Showing posts with label fair. Show all posts
Showing posts with label fair. Show all posts

Sunday, May 03, 2015

A very Luxembourgish Easter

Much of the time, I hardly feel like I have an Exotic Boyfriend™ at all. He understands and speaks English so well that there's no scope for those cutsey mistakes and understandings you often hear about (barring the occasional habit of saying "bowel" when he means "bowl"). But one good thing about having an Exotic Boyfriend™ is learning about traditions in another culture. Or teaching him about your traditions. Or, in this case, telling him about traditions in a third country and he doesn't believe you.
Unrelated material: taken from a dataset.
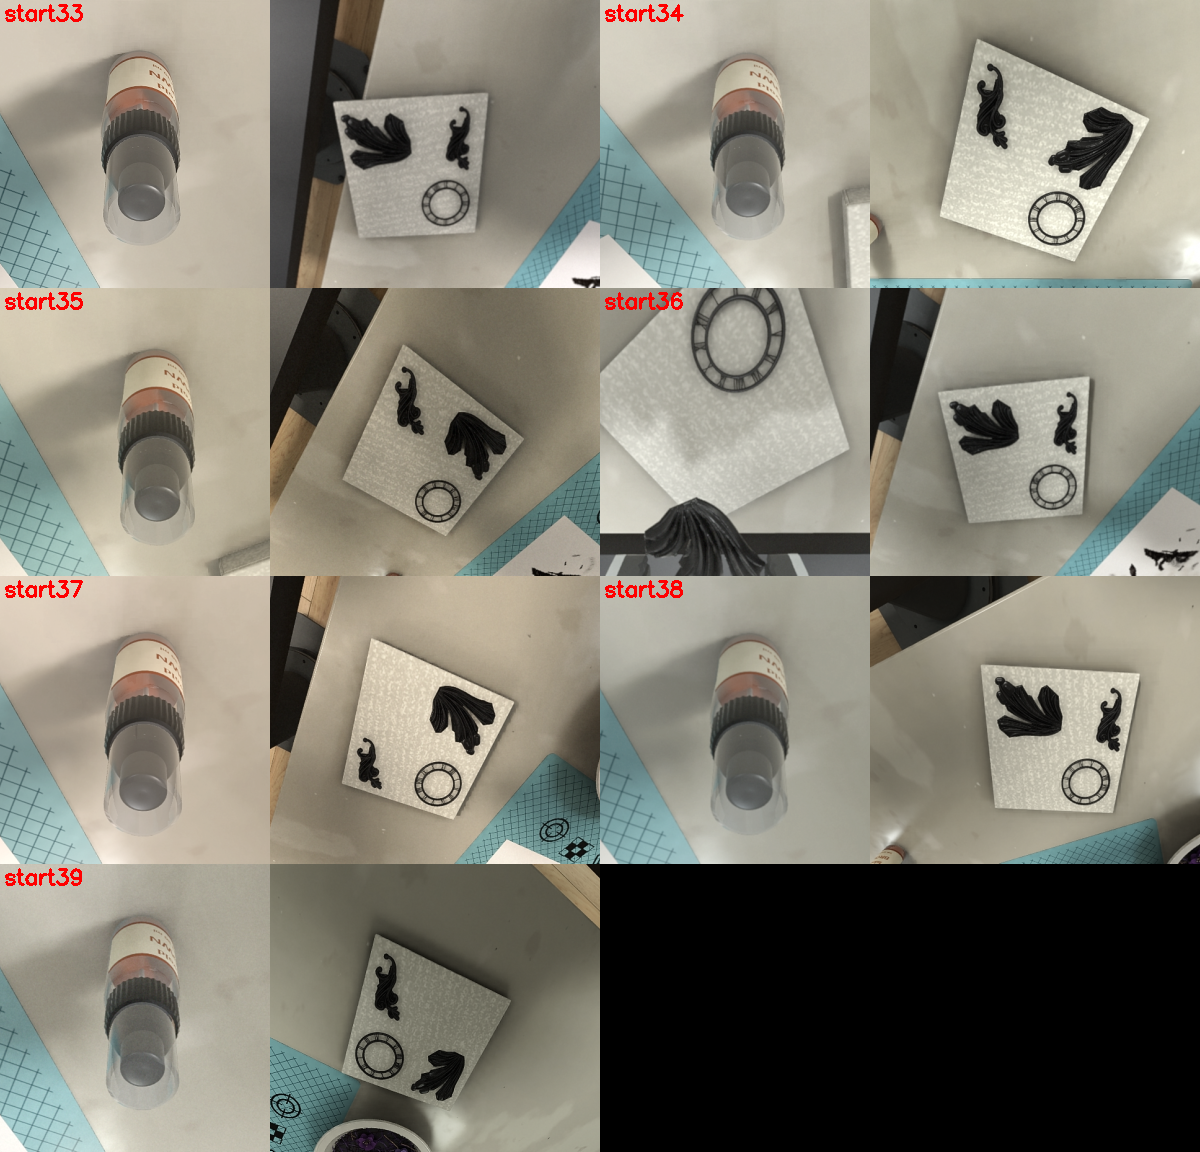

When we had our first Easter together last year, we had only been dating for just over a month, and he decided to torture me by inviting me to Easter lunch with his entire family - cousins, aunt, uncle, grandma, brother, mum, the works. He claims this was being nice, as otherwise I would have spent Easter alone in my dank apartment, probably scrubbing a fresh pee stain off the couch (probably true), but it was all kinds of horrifying for someone as socially awkward as myself. Anyway, the point of this is way back then, I told him that in France, Easter Eggs are brought by church bells, not the Easter Bunny, and he didn't believe me. I'm not sure why, as on one of our first dates I was famously proven right on the fact that there are about a million feral camels in Australia (or, rather, there used to be - apparently they've gotten quite killy on the feral camel front in recent years (and the refugee front, badoom tissh), but that wasn't the part of the fact that was in dispute, so victory was still mine). So anyway, I was probably trying to pretend to be a good girlfriend and repress the part of me that likes to be proven right at all costs, and the matter was apparently dropped. Until this year, when I brought it up again, and he still wouldn't believe me until we watched a really frustratingly slow YouTube video on the subject.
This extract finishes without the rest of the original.